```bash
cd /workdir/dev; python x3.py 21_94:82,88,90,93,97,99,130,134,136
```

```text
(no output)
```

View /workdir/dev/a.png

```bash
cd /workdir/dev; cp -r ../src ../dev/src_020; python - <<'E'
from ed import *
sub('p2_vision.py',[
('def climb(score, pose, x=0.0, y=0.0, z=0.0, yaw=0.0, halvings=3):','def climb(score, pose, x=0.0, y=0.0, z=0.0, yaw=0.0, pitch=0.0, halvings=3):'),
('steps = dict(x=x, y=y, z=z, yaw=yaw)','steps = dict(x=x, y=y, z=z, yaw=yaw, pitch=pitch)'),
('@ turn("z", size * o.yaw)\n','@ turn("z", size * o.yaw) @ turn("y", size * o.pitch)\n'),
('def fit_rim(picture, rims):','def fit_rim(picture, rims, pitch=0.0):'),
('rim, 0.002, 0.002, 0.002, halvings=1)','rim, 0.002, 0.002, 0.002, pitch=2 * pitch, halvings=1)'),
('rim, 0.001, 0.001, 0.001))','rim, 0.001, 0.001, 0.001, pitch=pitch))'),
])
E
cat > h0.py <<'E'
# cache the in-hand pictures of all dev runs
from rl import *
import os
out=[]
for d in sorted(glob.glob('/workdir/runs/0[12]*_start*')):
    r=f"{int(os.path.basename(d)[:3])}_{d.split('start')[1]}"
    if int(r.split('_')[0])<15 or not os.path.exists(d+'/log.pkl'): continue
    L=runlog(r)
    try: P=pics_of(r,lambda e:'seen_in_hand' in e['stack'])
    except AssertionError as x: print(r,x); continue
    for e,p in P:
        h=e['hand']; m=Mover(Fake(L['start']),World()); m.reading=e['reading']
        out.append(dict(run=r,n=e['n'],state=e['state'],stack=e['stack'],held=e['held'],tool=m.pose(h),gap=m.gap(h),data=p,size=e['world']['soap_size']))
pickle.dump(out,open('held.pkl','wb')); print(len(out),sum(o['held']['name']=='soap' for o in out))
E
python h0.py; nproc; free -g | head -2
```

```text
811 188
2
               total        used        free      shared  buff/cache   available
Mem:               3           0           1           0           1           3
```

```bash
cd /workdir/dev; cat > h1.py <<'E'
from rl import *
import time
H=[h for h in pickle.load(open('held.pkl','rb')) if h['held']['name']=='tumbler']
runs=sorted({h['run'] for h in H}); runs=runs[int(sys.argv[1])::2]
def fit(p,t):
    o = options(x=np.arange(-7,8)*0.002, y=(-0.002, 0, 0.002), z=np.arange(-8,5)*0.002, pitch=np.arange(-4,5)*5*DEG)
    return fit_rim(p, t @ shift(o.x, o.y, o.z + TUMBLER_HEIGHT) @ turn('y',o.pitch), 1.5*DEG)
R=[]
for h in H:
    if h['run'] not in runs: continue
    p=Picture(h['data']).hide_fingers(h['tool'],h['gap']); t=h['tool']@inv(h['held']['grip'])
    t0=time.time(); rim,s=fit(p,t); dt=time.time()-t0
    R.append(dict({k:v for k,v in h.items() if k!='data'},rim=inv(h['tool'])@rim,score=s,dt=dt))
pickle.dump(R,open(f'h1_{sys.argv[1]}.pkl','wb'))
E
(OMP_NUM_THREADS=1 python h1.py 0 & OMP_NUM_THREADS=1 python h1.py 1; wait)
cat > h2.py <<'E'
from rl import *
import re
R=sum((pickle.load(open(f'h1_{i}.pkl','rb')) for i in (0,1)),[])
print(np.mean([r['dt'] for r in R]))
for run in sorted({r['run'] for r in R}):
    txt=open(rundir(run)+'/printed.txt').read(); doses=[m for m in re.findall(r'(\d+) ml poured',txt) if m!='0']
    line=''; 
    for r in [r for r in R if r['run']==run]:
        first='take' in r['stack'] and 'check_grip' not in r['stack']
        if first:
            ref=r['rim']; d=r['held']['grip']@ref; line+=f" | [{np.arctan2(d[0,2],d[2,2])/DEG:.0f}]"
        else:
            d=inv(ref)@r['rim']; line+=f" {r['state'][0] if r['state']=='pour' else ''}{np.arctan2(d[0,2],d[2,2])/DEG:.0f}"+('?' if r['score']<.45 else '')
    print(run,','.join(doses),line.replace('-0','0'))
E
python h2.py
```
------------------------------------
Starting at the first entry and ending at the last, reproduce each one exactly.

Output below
```bash
cd /workdir/dev; python x3.py 21_94:82,88,90,93,97,99,130,134,136
```

```text
(no output)
```

View /workdir/dev/a.png

```bash
cd /workdir/dev; cp -r ../src ../dev/src_020; python - <<'E'
from ed import *
sub('p2_vision.py',[
('def climb(score, pose, x=0.0, y=0.0, z=0.0, yaw=0.0, halvings=3):','def climb(score, pose, x=0.0, y=0.0, z=0.0, yaw=0.0, pitch=0.0, halvings=3):'),
('steps = dict(x=x, y=y, z=z, yaw=yaw)','steps = dict(x=x, y=y, z=z, yaw=yaw, pitch=pitch)'),
('@ turn("z", size * o.yaw)\n','@ turn("z", size * o.yaw) @ turn("y", size * o.pitch)\n'),
('def fit_rim(picture, rims):','def fit_rim(picture, rims, pitch=0.0):'),
('rim, 0.002, 0.002, 0.002, halvings=1)','rim, 0.002, 0.002, 0.002, pitch=2 * pitch, halvings=1)'),
('rim, 0.001, 0.001, 0.001))','rim, 0.001, 0.001, 0.001, pitch=pitch))'),
])
E
cat > h0.py <<'E'
# cache the in-hand pictures of all dev runs
from rl import *
import os
out=[]
for d in sorted(glob.glob('/workdir/runs/0[12]*_start*')):
    r=f"{int(os.path.basename(d)[:3])}_{d.split('start')[1]}"
    if int(r.split('_')[0])<15 or not os.path.exists(d+'/log.pkl'): continue
    L=runlog(r)
    try: P=pics_of(r,lambda e:'seen_in_hand' in e['stack'])
    except AssertionError as x: print(r,x); continue
    for e,p in P:
        h=e['hand']; m=Mover(Fake(L['start']),World()); m.reading=e['reading']
        out.append(dict(run=r,n=e['n'],state=e['state'],stack=e['stack'],held=e['held'],tool=m.pose(h),gap=m.gap(h),data=p,size=e['world']['soap_size']))
pickle.dump(out,open('held.pkl','wb')); print(len(out),sum(o['held']['name']=='soap' for o in out))
E
python h0.py; nproc; free -g | head -2
```

```text
811 188
2
               total        used        free      shared  buff/cache   available
Mem:               3           0           1           0           1           3
```

```bash
cd /workdir/dev; cat > h1.py <<'E'
from rl import *
import time
H=[h for h in pickle.load(open('held.pkl','rb')) if h['held']['name']=='tumbler']
runs=sorted({h['run'] for h in H}); runs=runs[int(sys.argv[1])::2]
def fit(p,t):
    o = options(x=np.arange(-7,8)*0.002, y=(-0.002, 0, 0.002), z=np.arange(-8,5)*0.002, pitch=np.arange(-4,5)*5*DEG)
    return fit_rim(p, t @ shift(o.x, o.y, o.z + TUMBLER_HEIGHT) @ turn('y',o.pitch), 1.5*DEG)
R=[]
for h in H:
    if h['run'] not in runs: continue
    p=Picture(h['data']).hide_fingers(h['tool'],h['gap']); t=h['tool']@inv(h['held']['grip'])
    t0=time.time(); rim,s=fit(p,t); dt=time.time()-t0
    R.append(dict({k:v for k,v in h.items() if k!='data'},rim=inv(h['tool'])@rim,score=s,dt=dt))
pickle.dump(R,open(f'h1_{sys.argv[1]}.pkl','wb'))
E
(OMP_NUM_THREADS=1 python h1.py 0 & OMP_NUM_THREADS=1 python h1.py 1; wait)
cat > h2.py <<'E'
from rl import *
import re
R=sum((pickle.load(open(f'h1_{i}.pkl','rb')) for i in (0,1)),[])
print(np.mean([r['dt'] for r in R]))
for run in sorted({r['run'] for r in R}):
    txt=open(rundir(run)+'/printed.txt').read(); doses=[m for m in re.findall(r'(\d+) ml poured',txt) if m!='0']
    line=''; 
    for r in [r for r in R if r['run']==run]:
        first='take' in r['stack'] and 'check_grip' not in r['stack']
        if first:
            ref=r['rim']; d=r['held']['grip']@ref; line+=f" | [{np.arctan2(d[0,2],d[2,2])/DEG:.0f}]"
        else:
            d=inv(ref)@r['rim']; line+=f" {r['state'][0] if r['state']=='pour' else ''}{np.arctan2(d[0,2],d[2,2])/DEG:.0f}"+('?' if r['score']<.45 else '')
    print(run,','.join(doses),line.replace('-0','0'))
E
python h2.py
```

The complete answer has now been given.